In childhood I’d admired those arcane implementors, playing text adventure games and exploring multiplayer dungeons. I’d kept up with it all pseudonymously on various forums and blogs’ comment sections, while learning to code and use a command line interface (the DOS shell in Windows) for text games. I majored in a now-defunct new media program at Herkimer College and continued through the congruent bachelors’ program at SUNY.

There’s a pretty good precedent for the study of interactive texts as an academic discipline and as part of computer culture. Both of those elements were very present at SUNY. In some respects, my college experience was the realization of the digital dream of my youth, the twisty little world made out of interconnected spaces and story junctures, navigated through text and computer I/O. Here at SUNY Polytechnic Institute, we had all the tangential points of hypermedia fandom converging in our campus subculture – game dev, web dev, alternative interactive narrative fans, FOSS and free speech advocacy, interdisciplinary narratology.

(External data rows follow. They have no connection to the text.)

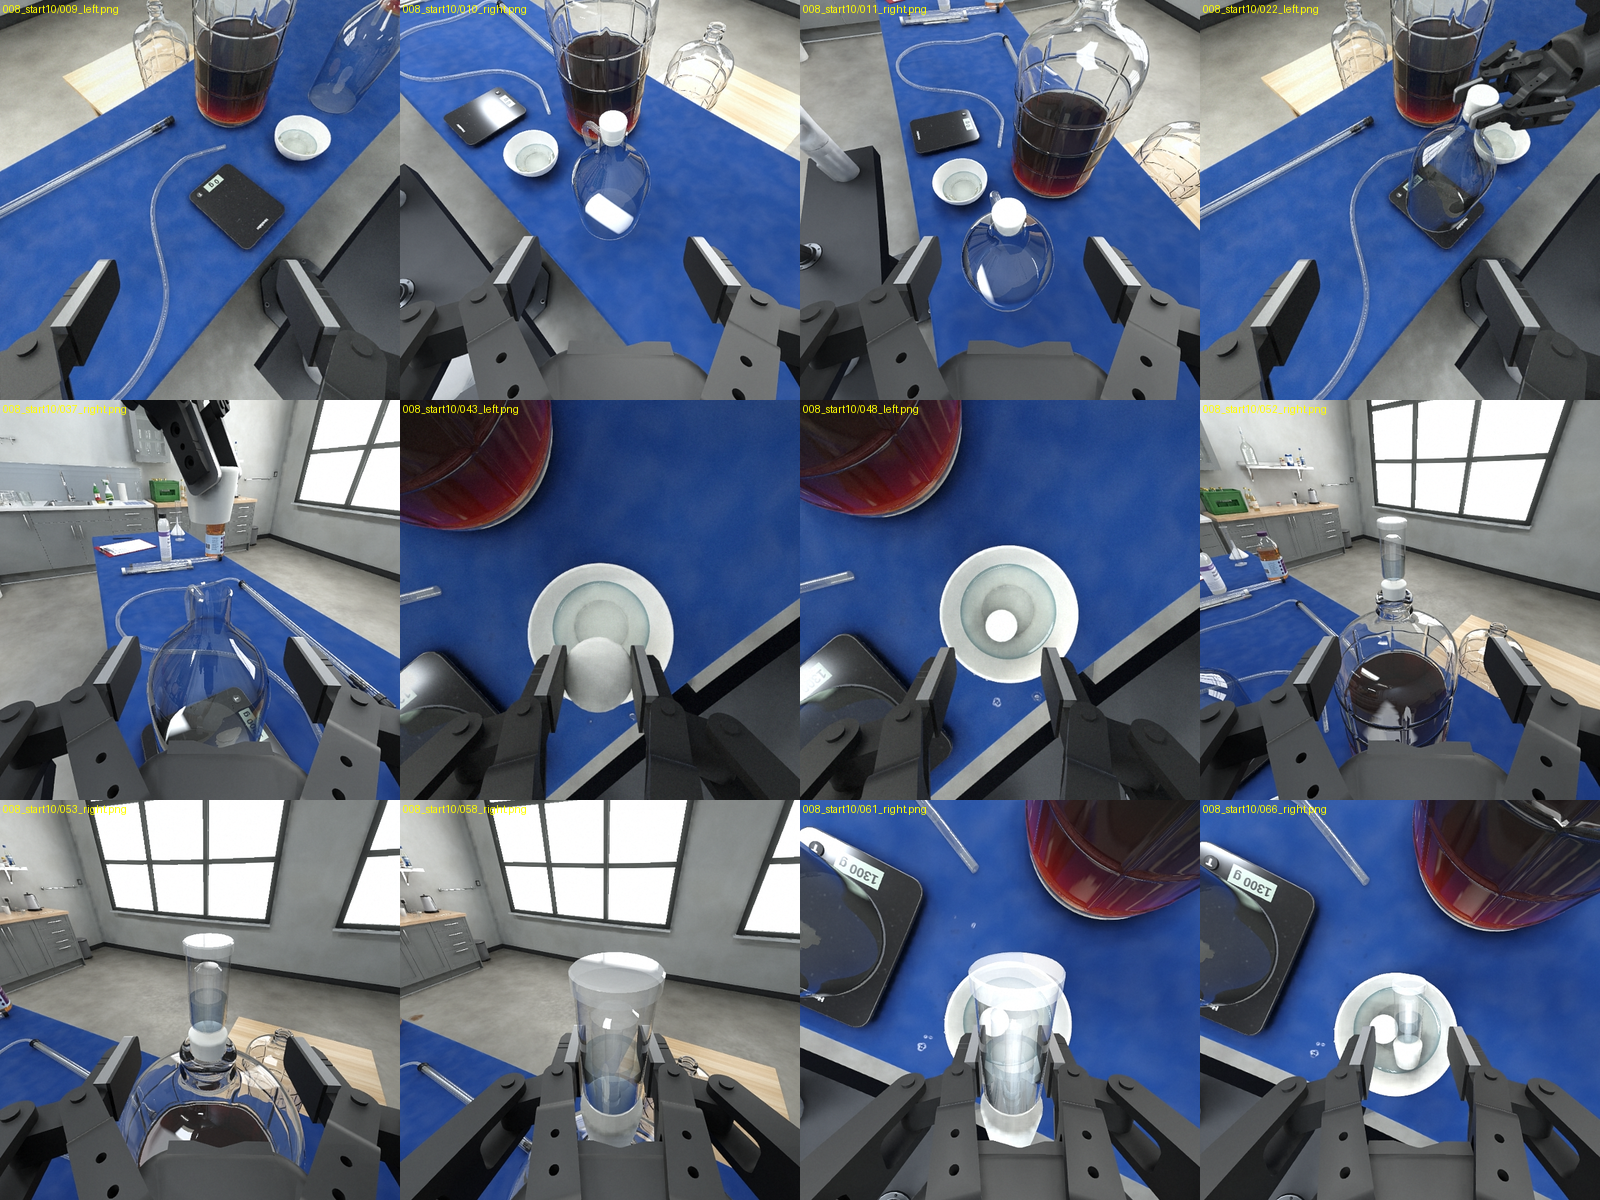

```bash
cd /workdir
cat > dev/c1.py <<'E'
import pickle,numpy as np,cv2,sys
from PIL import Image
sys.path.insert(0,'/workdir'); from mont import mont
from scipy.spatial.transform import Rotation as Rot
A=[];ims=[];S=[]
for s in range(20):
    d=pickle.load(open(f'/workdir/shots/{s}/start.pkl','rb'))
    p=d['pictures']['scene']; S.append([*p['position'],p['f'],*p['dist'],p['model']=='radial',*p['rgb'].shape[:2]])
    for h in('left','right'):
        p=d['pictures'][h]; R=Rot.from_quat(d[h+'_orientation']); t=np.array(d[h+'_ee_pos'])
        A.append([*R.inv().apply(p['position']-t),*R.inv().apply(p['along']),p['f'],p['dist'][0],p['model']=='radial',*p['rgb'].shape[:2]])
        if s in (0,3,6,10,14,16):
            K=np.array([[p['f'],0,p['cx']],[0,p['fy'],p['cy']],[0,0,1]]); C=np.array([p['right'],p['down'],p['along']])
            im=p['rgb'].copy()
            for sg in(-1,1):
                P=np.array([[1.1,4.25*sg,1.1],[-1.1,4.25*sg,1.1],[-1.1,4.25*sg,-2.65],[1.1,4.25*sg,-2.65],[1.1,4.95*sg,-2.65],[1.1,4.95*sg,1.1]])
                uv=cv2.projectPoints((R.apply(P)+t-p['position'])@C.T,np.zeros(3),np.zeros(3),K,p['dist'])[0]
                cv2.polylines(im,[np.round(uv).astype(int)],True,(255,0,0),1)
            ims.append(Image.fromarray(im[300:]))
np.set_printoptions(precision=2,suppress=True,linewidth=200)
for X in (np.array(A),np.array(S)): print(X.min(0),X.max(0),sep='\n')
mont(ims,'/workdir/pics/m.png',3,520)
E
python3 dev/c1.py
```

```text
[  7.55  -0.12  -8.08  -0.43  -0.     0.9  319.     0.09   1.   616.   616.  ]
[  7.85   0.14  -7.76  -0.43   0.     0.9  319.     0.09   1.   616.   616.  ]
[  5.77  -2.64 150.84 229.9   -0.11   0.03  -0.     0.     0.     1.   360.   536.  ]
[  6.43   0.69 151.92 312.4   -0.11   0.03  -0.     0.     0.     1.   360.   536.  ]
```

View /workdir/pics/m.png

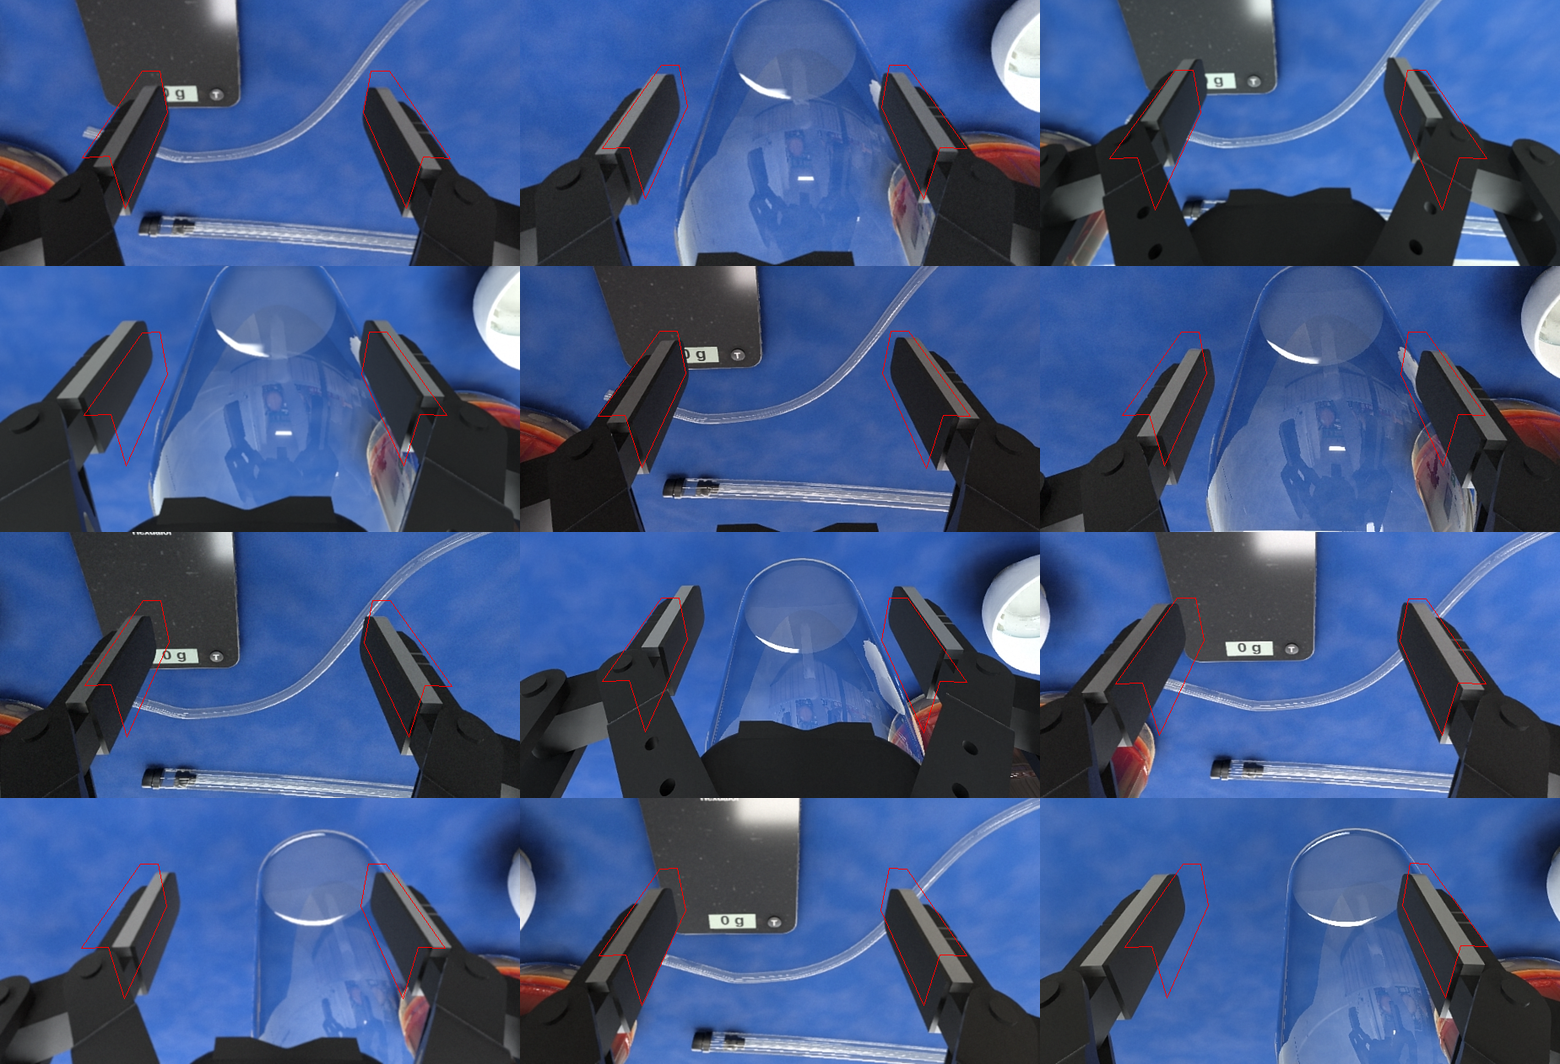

Even so, there was little specific material about hypermedia literacy as a thing in itself. We read selections from Ted Nelson, the founder of the concept and one of the first generation of computer guys, the dramatic personality leading occasional talks and conferences on the subject. In one class session, Dr. Steven Schneider connected the creator of TiddlyWiki, Jeremy Ruston, on a Zoom video conference. That day I was pleased to hear his acknowledgement of his platform’s relationship to the interactive fiction community; but altogether, even in such a favorable environment, there was very little specifically about hypermedia fandom.

There isn’t very much out there specifically regarding hypermedia subculture, Ted Nelson’s long efforts notwithstanding, but there is plenty of subculture surrounding my other creative interests. While I was always a computer kid, I also was also always a romantic idealist. I’d filled my head with Tolkien and poetry, as well as with Joseph Campbell and science fiction theory and mythology, while dabbling around with languages and mythology and philosophy all on my own. Recently, I read a fantasy novel that presented campus culture with a focus on the narrow kind of gaming subculture at intersection of hypermedia and digital storytelling that I had experienced on campus and that had always been familiar to me from childhood. That book is The Starless Sea by Erin Morgenstern. It’s story makes a direct commentary on the nature of experience and choice specifically using the backdrop of hypermedia fandom. As I was considering resuming the master’s program, this book provided a burst of inspiration and rekindled interest.

Since my senior year in 2015, I’ve been pulling together a web of interrelated ideas concerning the relationship between creative mythological storytelling and hypermedia.